It's holiday time, and the folks at Cheers start talking about Thanksgiving plans. It turns out that Carla is alone for the holiday, because her kids have gone to Atlantic City to spend it with her horrible ex-husband Nick. (Why her baby son by Dr. Bennett Ludlow isn't there is unanswered.) When Woody mentions that he's alone for the holiday as well, Diane suggests a holiday dinner for the gang.

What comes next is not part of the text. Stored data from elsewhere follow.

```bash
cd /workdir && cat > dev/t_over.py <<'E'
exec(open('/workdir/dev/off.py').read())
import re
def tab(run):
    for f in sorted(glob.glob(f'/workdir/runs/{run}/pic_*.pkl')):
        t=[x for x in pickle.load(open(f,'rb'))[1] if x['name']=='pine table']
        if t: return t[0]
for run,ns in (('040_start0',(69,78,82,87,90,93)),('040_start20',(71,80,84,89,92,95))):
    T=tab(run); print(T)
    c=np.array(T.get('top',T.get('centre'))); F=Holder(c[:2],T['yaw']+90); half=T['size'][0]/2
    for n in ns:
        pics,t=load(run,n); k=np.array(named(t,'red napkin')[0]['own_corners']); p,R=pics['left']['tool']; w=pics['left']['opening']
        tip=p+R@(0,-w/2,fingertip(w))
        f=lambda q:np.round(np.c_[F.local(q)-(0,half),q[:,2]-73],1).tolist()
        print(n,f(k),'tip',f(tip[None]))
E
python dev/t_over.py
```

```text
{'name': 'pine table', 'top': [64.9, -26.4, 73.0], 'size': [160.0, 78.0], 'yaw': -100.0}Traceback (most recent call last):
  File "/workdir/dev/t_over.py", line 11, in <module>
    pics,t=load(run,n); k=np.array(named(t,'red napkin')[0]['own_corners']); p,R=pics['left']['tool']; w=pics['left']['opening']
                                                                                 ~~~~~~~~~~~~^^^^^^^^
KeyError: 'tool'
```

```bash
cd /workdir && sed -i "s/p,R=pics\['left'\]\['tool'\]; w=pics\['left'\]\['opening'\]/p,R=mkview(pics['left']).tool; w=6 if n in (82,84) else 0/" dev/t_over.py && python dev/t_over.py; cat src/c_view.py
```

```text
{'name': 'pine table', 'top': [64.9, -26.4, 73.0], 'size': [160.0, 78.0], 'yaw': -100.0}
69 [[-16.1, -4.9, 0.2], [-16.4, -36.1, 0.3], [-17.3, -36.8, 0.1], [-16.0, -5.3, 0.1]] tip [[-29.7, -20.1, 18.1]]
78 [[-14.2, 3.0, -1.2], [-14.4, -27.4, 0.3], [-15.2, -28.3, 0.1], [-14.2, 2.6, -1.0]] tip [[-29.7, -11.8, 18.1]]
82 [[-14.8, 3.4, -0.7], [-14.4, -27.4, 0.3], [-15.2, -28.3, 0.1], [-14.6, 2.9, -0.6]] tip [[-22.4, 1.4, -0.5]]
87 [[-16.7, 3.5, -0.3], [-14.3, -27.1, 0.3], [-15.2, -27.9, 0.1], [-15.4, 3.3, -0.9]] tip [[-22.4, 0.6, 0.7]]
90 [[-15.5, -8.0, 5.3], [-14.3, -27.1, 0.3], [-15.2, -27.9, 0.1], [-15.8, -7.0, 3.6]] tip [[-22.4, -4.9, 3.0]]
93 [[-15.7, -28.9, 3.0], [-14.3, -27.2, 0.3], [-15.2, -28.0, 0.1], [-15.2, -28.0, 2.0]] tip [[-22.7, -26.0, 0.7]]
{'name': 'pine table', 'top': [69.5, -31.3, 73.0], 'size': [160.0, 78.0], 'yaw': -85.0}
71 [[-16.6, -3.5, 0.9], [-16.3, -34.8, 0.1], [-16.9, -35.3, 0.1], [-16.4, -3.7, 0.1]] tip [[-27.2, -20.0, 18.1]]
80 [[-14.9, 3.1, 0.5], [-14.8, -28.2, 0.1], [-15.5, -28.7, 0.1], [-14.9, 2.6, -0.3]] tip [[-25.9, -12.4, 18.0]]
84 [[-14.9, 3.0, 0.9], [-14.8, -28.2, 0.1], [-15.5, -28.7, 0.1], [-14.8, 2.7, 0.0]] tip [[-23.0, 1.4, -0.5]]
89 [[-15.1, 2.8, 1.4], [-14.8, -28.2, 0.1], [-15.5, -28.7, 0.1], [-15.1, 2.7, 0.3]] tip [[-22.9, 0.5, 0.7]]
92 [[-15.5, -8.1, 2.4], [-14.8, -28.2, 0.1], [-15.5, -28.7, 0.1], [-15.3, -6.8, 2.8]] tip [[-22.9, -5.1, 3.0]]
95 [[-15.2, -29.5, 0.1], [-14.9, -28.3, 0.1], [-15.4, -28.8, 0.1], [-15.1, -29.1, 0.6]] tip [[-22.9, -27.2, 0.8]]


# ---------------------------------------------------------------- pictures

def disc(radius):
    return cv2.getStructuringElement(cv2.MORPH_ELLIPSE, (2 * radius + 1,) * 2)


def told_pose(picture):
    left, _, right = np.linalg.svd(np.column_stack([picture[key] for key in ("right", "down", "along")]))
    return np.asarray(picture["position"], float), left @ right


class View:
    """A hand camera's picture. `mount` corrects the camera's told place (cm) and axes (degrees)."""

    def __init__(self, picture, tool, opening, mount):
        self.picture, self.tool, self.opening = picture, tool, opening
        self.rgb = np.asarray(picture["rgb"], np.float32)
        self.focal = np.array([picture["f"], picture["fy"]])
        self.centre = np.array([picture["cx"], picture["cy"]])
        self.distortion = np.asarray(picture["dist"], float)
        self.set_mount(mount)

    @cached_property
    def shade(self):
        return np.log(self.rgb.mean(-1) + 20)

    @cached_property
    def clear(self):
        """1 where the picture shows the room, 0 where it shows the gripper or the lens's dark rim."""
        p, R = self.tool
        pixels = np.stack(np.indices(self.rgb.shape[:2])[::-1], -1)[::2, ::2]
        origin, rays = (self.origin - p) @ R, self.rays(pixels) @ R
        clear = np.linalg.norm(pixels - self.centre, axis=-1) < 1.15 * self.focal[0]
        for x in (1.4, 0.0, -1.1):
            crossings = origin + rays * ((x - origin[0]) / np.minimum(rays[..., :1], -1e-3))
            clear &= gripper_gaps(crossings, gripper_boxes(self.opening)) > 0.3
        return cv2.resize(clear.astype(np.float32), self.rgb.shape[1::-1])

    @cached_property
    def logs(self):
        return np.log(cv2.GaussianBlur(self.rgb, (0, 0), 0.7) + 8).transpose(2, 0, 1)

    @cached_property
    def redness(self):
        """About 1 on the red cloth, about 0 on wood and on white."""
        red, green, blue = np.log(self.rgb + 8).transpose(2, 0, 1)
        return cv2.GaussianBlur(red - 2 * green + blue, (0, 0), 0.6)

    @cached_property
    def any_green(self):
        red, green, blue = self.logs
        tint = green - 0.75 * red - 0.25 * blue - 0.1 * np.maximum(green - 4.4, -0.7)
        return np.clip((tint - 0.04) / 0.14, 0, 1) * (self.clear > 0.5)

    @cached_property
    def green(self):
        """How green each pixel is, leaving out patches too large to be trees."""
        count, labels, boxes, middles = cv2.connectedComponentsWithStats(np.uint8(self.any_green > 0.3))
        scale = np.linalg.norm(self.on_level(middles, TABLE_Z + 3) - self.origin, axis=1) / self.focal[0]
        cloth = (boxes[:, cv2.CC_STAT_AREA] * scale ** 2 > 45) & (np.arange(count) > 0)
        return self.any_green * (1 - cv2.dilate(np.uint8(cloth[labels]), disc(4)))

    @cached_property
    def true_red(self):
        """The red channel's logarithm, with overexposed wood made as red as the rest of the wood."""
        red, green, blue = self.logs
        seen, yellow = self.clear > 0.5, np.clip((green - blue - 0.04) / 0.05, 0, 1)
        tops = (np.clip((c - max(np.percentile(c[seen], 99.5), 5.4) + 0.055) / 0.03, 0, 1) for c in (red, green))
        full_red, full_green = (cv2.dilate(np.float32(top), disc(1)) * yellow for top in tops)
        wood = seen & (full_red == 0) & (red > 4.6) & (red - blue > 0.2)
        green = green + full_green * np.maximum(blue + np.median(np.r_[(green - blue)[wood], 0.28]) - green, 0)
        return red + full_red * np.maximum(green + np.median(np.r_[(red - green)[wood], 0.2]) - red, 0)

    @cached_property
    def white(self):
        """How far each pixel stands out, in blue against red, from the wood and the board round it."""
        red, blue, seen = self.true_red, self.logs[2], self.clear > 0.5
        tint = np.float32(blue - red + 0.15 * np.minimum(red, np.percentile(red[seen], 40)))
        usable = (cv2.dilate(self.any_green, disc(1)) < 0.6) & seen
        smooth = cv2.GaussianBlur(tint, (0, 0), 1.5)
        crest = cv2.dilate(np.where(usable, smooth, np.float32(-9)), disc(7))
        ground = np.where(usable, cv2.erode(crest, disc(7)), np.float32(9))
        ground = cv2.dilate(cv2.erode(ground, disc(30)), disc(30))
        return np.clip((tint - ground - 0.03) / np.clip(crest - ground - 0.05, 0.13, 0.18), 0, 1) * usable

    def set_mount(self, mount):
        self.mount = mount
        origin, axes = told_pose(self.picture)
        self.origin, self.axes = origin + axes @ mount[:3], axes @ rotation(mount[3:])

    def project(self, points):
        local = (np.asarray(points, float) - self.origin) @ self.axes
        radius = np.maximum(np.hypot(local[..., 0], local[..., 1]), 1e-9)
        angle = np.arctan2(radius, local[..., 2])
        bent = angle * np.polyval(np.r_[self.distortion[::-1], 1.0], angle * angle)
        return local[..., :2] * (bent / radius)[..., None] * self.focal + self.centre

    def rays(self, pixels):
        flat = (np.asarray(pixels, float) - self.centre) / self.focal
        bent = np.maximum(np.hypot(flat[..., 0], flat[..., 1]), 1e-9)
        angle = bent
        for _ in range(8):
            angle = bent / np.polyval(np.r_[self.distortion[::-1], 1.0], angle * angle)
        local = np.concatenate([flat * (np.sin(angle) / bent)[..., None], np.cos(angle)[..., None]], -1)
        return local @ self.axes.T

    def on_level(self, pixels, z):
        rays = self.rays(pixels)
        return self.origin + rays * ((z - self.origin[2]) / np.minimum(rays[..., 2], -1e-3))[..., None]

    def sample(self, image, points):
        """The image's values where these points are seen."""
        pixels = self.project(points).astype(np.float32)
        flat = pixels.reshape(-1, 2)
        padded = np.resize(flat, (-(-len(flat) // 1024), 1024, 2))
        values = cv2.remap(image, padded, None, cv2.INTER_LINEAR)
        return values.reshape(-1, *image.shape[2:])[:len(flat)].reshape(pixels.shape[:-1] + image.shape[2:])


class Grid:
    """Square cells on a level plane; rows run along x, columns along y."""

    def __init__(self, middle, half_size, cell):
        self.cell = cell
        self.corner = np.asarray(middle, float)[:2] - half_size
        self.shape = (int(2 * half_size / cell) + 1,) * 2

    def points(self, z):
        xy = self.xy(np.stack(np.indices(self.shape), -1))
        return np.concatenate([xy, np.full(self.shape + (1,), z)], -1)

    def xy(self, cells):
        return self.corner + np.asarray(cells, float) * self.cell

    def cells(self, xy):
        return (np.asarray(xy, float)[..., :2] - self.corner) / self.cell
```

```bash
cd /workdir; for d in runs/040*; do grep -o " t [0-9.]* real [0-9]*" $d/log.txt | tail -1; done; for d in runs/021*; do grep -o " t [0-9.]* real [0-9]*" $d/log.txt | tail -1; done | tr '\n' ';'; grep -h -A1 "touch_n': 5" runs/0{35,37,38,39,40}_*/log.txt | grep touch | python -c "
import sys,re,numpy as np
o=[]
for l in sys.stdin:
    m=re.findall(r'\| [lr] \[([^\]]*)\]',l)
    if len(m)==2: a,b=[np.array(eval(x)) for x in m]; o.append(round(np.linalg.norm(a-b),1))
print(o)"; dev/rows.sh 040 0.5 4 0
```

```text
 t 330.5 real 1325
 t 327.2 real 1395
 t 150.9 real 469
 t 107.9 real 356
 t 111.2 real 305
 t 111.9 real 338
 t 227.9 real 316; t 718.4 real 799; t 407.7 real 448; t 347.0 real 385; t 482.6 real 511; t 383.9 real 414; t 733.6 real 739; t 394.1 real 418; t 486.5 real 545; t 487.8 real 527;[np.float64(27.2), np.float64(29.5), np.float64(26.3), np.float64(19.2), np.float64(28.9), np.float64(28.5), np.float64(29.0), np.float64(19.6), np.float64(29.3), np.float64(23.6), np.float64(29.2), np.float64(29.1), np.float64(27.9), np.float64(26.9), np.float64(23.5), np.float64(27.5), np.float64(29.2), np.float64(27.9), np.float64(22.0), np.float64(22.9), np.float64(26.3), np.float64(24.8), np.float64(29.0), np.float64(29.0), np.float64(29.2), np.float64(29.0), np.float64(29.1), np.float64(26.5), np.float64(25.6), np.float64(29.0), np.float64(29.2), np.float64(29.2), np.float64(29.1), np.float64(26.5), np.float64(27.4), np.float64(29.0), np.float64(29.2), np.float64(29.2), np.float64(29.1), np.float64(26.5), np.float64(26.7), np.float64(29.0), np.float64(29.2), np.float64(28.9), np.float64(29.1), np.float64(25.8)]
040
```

Everybody shows up at Carla's unaccompanied—Woody and Frasier are away from family, Cliff's mom is volunteering at a homeless shelter, Sam's date cancels, and Vera Peterson insists on going to see her mother instead. The gang then sits down to a chaotic dinner that ends with one of TV's most famous food fights.


Tropes:

  • Best Served Cold: As the food-spattered gang eats dinner, Diane says to Sam, "Just remember that revenge is a dish best served cold. You won't know when and you won't know where, but I'm going to get you." This sets up the ending where Diane throws a pie at Sam but winds up hitting Vera.
  • Blatant Lies: The group assured Diane they would stop watching TV after the current football game ended. When she later notices the uniforms have different colors, Cliff claims the teams change clothes after every touchdown.
  • Buffy Speak: Norm's weird habit of referring to the thermometer in the turkey as "the little pop thing" drives Frasier to distraction.
    Frasier: The little pop thing has a name! It's called a thermometer! Now can we all just please say "thermometer"?
    Everyone else: "THERMOMETER!"
  • Cassandra Truth: Sam makes a date for Thanksgiving but manages to blow it by being his horn-dog self. When Diane finds him alone at Carla's, she believes he's just lying to maintain the illusion.
  • Change the Uncomfortable Subject: When asked if Vera is coming, Norm says they had a pretty bad fight about the whole thing. As the others try to assure him things will be fine, Norm opts to switch gears by talking turkey.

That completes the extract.